Available transcripts are automatically generated. Complete accuracy is not guaranteed.
(00:00):
Hey everybody, it is me, your psychic Christine.
Thank you guys so much for being here and sticking with me for as long as you have.
God bless all of you. And you guys know very well that I'm always looking forward to serving you.
And if for any reason you need to have a one-on-one consultation,

(00:22):
do not hesitate to reach out to me.
You can be in another country.
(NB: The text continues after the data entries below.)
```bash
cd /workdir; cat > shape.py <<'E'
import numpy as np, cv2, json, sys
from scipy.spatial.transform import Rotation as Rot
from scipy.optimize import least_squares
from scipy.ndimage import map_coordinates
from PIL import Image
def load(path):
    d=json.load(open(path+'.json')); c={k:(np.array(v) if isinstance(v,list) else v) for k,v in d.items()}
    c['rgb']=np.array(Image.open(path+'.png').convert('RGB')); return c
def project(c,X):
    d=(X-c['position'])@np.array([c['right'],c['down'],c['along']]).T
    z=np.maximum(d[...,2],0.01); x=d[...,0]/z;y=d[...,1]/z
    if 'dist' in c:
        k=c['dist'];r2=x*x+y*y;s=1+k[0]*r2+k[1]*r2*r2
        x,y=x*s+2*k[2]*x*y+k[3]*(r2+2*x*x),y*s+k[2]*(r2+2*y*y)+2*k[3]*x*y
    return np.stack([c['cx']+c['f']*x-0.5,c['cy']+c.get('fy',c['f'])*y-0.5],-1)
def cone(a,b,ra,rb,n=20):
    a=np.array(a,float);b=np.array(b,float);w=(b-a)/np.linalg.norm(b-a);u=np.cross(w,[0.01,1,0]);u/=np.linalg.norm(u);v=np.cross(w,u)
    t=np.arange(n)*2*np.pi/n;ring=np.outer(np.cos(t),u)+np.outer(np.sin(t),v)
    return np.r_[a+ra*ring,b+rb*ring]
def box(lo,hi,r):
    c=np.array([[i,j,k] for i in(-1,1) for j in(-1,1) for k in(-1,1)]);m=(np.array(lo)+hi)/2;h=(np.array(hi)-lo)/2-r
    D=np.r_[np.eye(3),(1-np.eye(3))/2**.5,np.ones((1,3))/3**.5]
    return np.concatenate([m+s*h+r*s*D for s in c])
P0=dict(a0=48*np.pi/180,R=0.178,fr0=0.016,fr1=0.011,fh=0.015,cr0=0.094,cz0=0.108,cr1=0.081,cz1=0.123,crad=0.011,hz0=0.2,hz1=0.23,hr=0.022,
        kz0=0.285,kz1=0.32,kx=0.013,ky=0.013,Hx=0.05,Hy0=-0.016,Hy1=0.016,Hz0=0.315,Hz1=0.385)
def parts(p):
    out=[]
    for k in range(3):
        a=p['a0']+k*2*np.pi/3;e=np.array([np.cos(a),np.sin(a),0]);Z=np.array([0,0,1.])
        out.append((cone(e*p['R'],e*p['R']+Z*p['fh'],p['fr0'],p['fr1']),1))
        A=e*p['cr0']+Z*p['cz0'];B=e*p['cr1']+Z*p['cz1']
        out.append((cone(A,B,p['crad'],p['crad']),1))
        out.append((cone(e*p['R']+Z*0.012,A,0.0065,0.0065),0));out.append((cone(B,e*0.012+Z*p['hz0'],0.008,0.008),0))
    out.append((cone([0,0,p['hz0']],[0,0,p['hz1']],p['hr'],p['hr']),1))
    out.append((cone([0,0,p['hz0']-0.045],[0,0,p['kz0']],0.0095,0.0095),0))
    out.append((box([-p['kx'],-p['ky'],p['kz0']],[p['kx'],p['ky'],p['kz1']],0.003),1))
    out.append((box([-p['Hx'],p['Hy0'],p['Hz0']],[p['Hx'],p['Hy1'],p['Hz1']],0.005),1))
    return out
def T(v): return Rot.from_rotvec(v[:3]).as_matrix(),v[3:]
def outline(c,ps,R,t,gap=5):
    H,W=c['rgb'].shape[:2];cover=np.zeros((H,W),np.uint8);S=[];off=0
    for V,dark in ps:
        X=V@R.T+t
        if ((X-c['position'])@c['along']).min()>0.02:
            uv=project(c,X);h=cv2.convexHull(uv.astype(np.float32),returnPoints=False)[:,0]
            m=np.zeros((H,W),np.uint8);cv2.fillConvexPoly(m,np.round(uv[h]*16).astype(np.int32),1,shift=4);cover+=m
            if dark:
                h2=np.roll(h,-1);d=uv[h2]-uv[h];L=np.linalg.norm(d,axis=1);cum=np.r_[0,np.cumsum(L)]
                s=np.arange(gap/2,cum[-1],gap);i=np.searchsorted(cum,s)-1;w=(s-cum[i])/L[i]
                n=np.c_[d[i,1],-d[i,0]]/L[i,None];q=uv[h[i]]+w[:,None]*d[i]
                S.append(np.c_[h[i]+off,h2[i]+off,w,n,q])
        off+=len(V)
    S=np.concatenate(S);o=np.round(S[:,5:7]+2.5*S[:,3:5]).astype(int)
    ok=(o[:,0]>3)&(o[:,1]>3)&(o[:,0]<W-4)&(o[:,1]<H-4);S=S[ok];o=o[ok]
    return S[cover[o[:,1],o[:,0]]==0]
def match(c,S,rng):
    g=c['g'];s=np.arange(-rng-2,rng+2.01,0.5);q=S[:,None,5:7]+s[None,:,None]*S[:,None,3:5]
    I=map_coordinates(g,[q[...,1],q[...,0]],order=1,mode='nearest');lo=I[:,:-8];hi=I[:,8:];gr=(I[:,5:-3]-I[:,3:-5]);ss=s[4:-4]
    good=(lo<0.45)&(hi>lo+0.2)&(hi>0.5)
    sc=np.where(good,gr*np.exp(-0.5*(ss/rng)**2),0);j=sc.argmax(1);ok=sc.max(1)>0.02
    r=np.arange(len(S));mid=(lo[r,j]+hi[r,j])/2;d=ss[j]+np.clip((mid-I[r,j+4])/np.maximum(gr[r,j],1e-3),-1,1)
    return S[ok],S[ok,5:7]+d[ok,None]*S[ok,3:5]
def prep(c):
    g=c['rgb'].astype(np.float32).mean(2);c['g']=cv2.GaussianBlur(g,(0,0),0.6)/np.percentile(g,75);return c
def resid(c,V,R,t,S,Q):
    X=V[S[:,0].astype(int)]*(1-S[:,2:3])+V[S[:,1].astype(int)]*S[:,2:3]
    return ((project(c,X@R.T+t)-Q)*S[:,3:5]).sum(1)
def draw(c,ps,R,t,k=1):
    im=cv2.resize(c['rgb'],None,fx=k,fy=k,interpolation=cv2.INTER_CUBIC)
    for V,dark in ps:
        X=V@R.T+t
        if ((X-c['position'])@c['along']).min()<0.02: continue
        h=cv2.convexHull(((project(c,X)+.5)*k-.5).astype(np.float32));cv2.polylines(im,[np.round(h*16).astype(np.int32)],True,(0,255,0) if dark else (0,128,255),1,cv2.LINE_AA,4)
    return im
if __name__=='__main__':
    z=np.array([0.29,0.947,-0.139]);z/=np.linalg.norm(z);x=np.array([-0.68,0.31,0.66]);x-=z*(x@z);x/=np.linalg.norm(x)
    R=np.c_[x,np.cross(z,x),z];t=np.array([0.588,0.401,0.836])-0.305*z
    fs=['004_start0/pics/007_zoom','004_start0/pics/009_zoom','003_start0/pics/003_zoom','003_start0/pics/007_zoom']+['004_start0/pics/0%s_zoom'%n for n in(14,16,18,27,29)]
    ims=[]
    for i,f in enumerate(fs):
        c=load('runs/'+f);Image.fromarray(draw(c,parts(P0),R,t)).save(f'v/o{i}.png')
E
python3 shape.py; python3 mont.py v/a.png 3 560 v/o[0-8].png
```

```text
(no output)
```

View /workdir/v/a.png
You couldn't be here in the United States,
and all you have to do is send me an email or call my phone number, 855-708-2768,
or go to my website, trustedpsychicadvisor.com,

(00:47):
or just randomly search Psychic Christine Wallace in Philadelphia,
and you're going to find different ways of communicating with me.
Phone, social media.
I mean, you're going to see all of that stuff. So I also want to thank everybody
who has left me some amazing reviews on my Google page.

(01:11):
Very much appreciated. Thank you guys. That is like so awesome.
So what is this episode about? This episode is about how people make you feel.
Do you ever think about how people make you feel?
We love a lot of people in our lives.

(01:34):
Initially, it's going to be
mom and dad, and then that's going to extend outward to extended family.
Then we're going to find someone and fall in love with them,
and hopefully they're nice enough or the right person or a good person.
And, uh, it's really important to think about when you are with whoever it is

(02:01):
that you love, how do they make you feel?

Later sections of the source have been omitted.